Selon Slim Besbes, secrétaire d'Etat aux finances, le comité de confiscation créé en mars 2011 n'a pas d'évaluation précise des actifs des 118 sociétés confisquées, alors que différentes estimations circulent, faisant état d'un montant de 2,5 milliards d'euros (1,3 milliard d'euros si l'on intègre les passifs bancaires). S'il a déploré que seule la Suisse ait suffisamment mobilisé ses instruments d'entraide judiciaire pour accélérer le dégel des biens confisqués à l'étranger, il semblerait, selon les informations communiquées à votre commission des finances, qu'une demande reste à formuler aux autorités françaises.


* 21 La loi de finances complémentaire pour 2012 a été adoptée par une majorité de 103 voix pour, 22 contre et 33 abstentions, alors que 158 députés (sur 217) étaient présents.

* 22 Selon la Banque mondiale, une diminution de 1 % du PIB de la zone euro entraîne une contraction de 0,5 % du PIB tunisien. L'Union européenne représente 75 % des exportations tunisiennes et 85 % de ses recettes touristiques.

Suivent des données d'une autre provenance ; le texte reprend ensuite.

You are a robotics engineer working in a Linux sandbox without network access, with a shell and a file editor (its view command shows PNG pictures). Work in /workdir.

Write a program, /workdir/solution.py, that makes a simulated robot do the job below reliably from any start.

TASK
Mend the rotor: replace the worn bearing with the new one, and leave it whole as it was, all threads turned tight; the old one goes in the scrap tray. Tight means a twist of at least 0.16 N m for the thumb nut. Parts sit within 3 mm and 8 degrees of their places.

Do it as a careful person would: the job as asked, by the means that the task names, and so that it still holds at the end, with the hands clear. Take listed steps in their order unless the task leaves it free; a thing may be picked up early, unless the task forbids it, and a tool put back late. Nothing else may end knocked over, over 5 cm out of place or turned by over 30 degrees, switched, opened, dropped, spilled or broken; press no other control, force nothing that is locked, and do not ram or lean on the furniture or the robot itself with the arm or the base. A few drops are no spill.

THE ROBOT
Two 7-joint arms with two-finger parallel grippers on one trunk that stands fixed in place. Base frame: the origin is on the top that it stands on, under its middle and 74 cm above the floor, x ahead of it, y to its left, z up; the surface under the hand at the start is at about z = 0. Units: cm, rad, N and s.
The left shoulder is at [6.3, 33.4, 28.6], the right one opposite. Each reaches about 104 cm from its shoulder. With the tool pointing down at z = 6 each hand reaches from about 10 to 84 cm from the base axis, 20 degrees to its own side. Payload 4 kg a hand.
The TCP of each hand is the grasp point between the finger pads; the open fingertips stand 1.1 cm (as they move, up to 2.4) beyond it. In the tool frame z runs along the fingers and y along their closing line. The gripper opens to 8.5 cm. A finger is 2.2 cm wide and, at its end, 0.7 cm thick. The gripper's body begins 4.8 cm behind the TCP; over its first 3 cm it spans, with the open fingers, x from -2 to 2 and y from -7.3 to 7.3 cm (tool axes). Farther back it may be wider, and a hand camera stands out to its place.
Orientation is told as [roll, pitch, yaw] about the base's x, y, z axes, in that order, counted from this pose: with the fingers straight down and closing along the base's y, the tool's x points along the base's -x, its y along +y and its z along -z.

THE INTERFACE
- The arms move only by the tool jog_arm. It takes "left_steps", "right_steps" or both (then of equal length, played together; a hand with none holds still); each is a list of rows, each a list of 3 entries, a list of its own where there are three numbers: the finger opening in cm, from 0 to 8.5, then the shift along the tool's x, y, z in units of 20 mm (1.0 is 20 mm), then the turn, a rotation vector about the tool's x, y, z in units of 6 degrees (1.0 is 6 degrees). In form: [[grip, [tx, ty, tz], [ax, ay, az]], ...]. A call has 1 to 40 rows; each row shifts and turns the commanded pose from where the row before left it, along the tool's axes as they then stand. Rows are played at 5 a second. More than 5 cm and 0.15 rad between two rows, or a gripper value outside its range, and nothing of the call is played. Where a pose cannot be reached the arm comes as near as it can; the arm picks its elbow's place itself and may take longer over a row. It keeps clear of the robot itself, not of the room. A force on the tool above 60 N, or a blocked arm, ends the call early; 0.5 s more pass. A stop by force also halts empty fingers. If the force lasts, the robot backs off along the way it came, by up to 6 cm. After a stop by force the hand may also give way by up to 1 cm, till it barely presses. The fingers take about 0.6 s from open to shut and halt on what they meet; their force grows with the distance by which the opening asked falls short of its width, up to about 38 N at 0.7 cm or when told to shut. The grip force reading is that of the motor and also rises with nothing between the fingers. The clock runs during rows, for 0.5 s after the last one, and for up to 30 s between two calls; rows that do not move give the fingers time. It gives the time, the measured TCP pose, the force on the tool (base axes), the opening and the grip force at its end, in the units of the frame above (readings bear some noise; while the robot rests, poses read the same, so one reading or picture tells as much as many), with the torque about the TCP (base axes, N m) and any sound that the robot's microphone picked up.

* 23 En juin 2012, 1 dinar tunisien valait 0,50 euro.

* 24 Le dispositif AMAL octroie aux primo-demandeurs d'emploi diplômés de l'enseignement supérieur une allocation de 200 dinars en plus de la couverture médicale, à titre d'indemnité pour la recherche active d'emploi. L'allocation est versée pendant au maximum une année. Le bilan de la première année d'application du dispositif, en 2011, était mitigé : selon le ministère de l'emploi et de la formation professionnelle, 6 000 jeunes seulement avaient trouvé un emploi sur plus de 140 000 diplômés ayant bénéficié de l'allocation en 2011, soit au total une dépense de 300 millions de dinars financée par un emprunt auprès de la Banque mondiale.